Was habe ich da auf Elba fotografiert? Verfallene dorische Säulen mit leicht misslungener Kannelierung?
Säulen gab es am Anfang der Wanderung durchaus zu sehen - vor dem Demidoff-Palast, unterhalb der Villa San Martino:
Auf dem Weg vom Parkplatz zum Tor wird auch dem historisch Unbeleckten sehr schnell deutlich, wer hier einst residierte:
Napoleons Gemächer lockten uns aber nicht. Stattdessen sind wir durch die Wälder hinter der Villa gewandert. Manche Bäume hier werfen hin und wieder ihre zu eng gewordene Kleidung ab. Andere hängen an ihrer Hülle:
Uns interessiert der rechte Baum, der mit der wulstigen Borke. Hier ein Detail vom Fuß eines anderen Exemplars:
Die Blätter und die enorm dicke Borke verraten es: Hier stehen Korkeichen. Während der Kork an den Stämmen und dicksten Ästen ihrer Verwandten in Portugal systematisch alle neun Jahre geerntet wird, wächst die Borke hier ungehindert vor sich hin, bis sie parallel zum Stammverlauf aufplatzt und sich manchmal auch zu bizarren Skulpturen verformt:
Borke ist totes Material; es schadet den Bäumen nicht, wenn sie Risse bekommt. Für die Baumgesundheit entscheidend ist eine schmale Wachstumsschicht zwischen Borke und Holz: das Kambium, das sowohl nach außen als auch nach innen neue Zellen absondert, die nach einer Weile absterben. Nach einigen Jahren lösen sich die Korkplatten ab.
An diesem mächtigen Stamm sieht man sogar zwei Generationen von Platten; die äußere ist vorne schon ganz verschwunden, und darunter lugt eine etwas jüngere, ebenfalls schon recht dicke und rissige Schicht hervor. In der Mitte lugt dagegen nacktes, abgestorbenes und schon von Insekten durchlöchertes Holz hervor:
Kork ist sehr robust, aber auf die Dauer setzen die Witterung und Mikroorganismen dem Material doch zu, sodass es sich verzieht, verfärbt und Löcher bekommt:
Man erkennt auch Jahresringe - die vermeintliche Säulen-Kannelierung in unserem Rätselbild.
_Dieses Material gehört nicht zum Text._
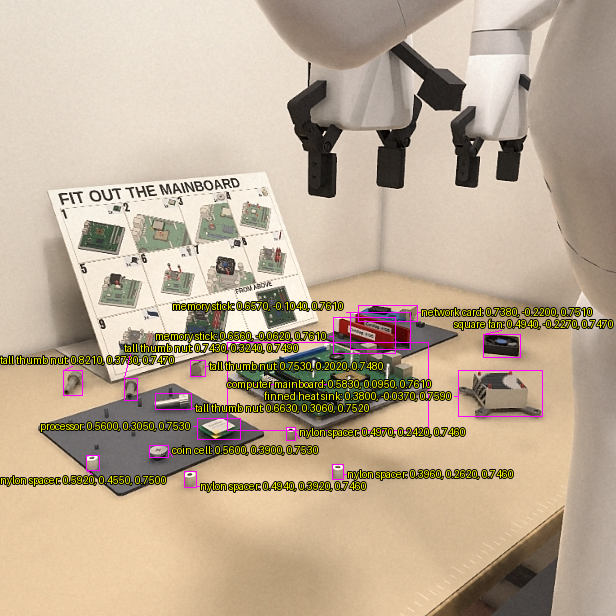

Hier noch einmal eine ordentlich dicke Korkschicht; daraus hätte man eine Menge Weinkorken stanzen können:
Und genau dazu wurden die Korkeichen hier vermutlich einmal angepflanzt. Wozu aber bilden diese Bäume überhaupt eine so dicke und markante Borke aus? Welchen Anpassungswert hat diese leichte Rüstung? Ein Bild von einer anderen Wanderung auf Elba gibt uns die Antwort:
In der westlichen Mittelmeerregion, der Heimat der Korkeiche, brennt es oft. So auch hier am Monte San Bartolomeo, oberhalb von Chiessi. Nicht jeder Busch- oder Waldbrand kostet die Bäume gleich das Leben, aber viele schwächeln doch, weil ihr Kambium beschädigt wurde und sie daher nicht mehr normal wachsen und nicht mehr genug Nährstoffe durch den Stamm transportieren können. Kork ist ein natürlicher Hartschaum und dämmt hervorragend. Die Rüstung schützt die Eichen also vor Brandschäden.
Wer mehr über die Korkernte und -verarbeitung in Portugal erfahren will, dem lege ich eine herrlich altmodische Dokumentation von NZZ Format ans Herz: Die Kork-Story.